Solutions for rectangle packing problems are useful, for example, for loading pallets and shipping containers for storage and transport, for designing transistor layouts for computer chips, and for optimizing workflow in a workplace. There is a quantifiable difference between good and bad solutions in the industrial environment. Wasted space during storage and transport costs companies resources: time might need to be spent re-packing containers, additional containers might need to be shipped, or product might be lost if certain weight restrictions are not satisfied. Many companies still use trial-and-error approaches while packing items for storage and transport.

In this thesis we consider the two-dimensional high multiplicity strip packing problem. In this problem we are given k distinct rectangle types, where each rectangle type Ti has ni rectangles each with width 0 < wi and height 0 < hi . The goal is to pack these rectangles into a strip of width 1, without rotating or overlapping the rectangles, such that the total height of the packing is minimized. We consider the problem for the cases when there are 3 different rectangle types and 4 different rectangle types.

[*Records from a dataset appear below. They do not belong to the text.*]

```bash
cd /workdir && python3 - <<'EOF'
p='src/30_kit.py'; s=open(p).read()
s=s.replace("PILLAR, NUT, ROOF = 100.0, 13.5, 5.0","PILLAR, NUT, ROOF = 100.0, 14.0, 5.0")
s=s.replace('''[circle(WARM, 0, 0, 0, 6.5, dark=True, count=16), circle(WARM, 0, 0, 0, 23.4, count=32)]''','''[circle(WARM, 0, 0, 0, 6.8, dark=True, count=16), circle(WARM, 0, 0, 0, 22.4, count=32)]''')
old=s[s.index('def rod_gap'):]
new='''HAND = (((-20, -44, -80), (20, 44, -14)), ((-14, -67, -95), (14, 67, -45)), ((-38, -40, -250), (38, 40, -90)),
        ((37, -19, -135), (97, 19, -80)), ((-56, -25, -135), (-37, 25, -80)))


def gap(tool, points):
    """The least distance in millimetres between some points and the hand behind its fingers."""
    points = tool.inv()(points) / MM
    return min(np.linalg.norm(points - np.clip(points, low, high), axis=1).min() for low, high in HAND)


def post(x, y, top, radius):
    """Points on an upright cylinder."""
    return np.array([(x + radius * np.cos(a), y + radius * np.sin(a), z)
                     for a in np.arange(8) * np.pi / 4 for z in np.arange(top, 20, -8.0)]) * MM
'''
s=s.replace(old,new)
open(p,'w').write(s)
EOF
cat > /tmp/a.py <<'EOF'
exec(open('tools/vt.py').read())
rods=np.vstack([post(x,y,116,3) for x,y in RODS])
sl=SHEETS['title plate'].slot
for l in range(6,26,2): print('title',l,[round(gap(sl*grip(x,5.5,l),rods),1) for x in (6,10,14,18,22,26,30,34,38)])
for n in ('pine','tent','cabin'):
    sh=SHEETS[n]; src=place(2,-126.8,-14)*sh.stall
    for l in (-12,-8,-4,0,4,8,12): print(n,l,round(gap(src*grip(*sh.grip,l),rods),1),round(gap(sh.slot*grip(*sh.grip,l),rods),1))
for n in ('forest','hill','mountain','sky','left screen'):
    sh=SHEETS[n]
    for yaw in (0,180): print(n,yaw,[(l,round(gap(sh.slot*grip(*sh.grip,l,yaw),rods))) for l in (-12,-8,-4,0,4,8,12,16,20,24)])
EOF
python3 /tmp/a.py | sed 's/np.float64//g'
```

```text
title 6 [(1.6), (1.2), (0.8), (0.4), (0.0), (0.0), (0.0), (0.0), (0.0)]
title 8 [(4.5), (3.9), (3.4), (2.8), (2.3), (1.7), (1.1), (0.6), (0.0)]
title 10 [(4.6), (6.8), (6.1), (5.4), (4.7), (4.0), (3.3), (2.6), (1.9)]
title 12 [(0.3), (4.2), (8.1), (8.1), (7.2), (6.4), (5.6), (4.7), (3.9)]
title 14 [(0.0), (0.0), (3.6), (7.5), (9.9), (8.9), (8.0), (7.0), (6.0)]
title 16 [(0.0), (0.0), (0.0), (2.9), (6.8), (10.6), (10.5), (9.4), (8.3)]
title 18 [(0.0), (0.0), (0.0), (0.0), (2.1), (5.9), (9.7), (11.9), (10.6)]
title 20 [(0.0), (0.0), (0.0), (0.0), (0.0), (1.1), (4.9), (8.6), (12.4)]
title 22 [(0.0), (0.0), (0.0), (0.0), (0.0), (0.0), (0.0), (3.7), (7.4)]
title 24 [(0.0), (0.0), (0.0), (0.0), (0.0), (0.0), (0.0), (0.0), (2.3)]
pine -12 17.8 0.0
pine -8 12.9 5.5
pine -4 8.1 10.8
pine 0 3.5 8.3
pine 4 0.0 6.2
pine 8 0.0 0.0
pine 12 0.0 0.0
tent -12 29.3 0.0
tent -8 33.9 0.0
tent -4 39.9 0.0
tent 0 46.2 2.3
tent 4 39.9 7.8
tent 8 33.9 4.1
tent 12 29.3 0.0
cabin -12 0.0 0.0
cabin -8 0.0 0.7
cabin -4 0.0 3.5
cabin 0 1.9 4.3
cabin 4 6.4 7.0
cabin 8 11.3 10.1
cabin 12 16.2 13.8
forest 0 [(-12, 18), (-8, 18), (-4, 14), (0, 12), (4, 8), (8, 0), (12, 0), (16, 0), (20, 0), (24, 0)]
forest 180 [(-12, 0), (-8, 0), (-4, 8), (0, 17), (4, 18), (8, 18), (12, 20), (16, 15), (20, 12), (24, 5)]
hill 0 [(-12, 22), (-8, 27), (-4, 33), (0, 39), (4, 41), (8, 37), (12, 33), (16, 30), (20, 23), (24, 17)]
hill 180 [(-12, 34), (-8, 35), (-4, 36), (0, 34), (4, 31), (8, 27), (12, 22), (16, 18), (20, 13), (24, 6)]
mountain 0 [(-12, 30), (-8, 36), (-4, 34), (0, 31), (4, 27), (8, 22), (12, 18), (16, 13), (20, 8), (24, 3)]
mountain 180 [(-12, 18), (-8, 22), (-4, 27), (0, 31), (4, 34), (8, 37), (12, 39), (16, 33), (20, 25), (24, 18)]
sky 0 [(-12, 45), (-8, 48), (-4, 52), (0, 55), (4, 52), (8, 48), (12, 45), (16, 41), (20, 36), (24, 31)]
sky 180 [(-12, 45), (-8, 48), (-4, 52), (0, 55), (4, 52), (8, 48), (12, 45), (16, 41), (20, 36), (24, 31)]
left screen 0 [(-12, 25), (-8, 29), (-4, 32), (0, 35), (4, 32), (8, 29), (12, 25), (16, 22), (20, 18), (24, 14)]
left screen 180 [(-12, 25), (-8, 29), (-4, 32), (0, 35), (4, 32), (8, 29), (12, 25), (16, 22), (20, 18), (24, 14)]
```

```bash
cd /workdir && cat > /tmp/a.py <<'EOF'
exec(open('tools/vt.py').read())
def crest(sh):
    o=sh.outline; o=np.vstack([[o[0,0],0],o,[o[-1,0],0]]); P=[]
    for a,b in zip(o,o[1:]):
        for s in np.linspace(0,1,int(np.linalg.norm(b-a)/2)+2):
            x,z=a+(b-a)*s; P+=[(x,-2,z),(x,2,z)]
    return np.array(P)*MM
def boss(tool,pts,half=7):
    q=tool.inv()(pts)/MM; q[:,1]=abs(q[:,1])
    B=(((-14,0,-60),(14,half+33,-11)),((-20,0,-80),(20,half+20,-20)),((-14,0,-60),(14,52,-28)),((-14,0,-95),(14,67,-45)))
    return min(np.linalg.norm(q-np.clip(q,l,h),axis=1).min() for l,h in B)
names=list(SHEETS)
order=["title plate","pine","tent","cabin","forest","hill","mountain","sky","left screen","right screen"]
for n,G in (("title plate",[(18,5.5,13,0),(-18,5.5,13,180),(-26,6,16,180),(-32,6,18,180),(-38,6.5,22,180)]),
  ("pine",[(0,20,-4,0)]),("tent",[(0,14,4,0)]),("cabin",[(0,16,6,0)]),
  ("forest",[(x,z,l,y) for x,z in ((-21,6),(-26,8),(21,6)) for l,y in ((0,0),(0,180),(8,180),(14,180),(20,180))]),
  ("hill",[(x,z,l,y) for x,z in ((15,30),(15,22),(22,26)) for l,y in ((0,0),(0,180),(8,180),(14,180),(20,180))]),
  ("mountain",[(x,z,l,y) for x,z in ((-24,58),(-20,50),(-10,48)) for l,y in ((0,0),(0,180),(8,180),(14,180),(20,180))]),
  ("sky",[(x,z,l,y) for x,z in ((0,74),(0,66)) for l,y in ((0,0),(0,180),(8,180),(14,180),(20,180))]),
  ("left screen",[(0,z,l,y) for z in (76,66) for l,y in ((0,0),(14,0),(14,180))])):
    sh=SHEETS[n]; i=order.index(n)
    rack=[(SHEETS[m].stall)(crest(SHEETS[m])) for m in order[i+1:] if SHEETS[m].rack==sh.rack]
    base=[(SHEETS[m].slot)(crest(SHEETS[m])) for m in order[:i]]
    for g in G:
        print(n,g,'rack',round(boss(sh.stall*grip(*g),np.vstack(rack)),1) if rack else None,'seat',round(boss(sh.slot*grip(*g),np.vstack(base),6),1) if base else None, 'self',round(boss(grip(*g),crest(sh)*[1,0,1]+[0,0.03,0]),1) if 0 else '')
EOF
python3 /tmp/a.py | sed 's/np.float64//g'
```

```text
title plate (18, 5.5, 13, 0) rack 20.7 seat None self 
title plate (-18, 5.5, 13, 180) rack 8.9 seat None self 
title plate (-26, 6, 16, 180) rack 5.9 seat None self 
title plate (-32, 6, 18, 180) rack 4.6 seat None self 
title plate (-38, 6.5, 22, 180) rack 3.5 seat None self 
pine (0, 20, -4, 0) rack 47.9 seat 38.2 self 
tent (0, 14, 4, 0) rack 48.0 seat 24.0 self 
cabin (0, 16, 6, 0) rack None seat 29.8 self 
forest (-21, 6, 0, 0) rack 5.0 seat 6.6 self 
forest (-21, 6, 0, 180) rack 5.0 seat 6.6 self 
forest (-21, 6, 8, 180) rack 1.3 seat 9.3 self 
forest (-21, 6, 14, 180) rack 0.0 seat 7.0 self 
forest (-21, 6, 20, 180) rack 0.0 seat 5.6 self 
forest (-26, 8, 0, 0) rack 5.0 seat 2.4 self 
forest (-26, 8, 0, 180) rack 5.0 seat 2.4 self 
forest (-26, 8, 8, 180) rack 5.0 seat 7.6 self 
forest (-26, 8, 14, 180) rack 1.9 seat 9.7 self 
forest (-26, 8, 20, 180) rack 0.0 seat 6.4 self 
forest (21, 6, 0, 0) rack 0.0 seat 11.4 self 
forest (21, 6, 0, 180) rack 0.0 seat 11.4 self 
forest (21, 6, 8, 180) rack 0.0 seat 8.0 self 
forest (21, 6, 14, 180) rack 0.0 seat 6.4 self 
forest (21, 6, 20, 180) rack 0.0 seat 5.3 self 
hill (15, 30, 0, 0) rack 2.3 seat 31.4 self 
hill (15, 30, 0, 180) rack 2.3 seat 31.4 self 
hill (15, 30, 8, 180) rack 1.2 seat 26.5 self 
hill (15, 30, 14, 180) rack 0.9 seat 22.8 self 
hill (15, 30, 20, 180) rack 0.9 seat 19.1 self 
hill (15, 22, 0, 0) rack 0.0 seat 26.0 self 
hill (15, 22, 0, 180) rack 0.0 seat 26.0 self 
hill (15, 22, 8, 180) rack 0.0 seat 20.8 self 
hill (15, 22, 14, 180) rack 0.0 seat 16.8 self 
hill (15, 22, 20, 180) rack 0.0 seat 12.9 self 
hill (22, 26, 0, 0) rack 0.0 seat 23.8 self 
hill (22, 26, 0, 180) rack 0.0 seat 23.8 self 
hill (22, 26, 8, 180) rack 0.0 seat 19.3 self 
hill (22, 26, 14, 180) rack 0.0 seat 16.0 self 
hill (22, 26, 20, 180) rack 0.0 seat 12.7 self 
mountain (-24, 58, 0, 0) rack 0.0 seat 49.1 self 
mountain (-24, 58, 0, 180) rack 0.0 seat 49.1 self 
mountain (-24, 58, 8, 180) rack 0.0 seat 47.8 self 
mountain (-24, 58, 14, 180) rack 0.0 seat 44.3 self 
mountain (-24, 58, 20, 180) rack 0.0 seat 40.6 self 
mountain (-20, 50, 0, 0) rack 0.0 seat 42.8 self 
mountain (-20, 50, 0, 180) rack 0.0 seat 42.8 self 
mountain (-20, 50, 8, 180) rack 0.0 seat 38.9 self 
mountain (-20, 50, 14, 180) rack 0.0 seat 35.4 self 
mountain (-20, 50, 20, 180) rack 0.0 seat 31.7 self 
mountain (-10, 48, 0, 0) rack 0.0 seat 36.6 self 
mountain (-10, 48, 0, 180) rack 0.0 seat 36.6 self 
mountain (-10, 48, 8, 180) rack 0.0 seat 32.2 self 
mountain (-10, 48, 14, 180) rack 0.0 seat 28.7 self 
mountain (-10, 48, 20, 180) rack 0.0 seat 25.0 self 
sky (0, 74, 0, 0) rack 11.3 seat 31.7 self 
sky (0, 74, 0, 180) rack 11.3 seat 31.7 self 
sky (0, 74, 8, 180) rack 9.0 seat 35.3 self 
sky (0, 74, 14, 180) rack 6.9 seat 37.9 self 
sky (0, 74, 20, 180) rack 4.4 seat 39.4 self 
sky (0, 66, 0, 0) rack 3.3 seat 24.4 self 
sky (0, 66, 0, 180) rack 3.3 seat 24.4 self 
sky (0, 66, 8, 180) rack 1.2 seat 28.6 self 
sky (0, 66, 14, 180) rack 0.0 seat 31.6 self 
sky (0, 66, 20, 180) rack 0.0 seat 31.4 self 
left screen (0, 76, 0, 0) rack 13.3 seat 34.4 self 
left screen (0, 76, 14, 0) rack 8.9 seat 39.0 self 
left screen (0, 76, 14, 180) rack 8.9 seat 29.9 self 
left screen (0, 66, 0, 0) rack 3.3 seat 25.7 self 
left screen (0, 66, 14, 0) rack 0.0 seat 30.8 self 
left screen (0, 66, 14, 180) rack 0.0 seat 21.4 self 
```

Efficient algorithms for packing problems translate into improved industrial practices that reduce company expenses and improve product delivery. Furthermore, algorithm design techniques specifically developed for rectangle and square packing problems contribute to the design of efficient algorithms for other types of optimization problems. As research into packing problems expands, more industrial problems will be solved using these algorithms and more packing and optimization problems will be able to leverage the algorithmic techniques that are discovered.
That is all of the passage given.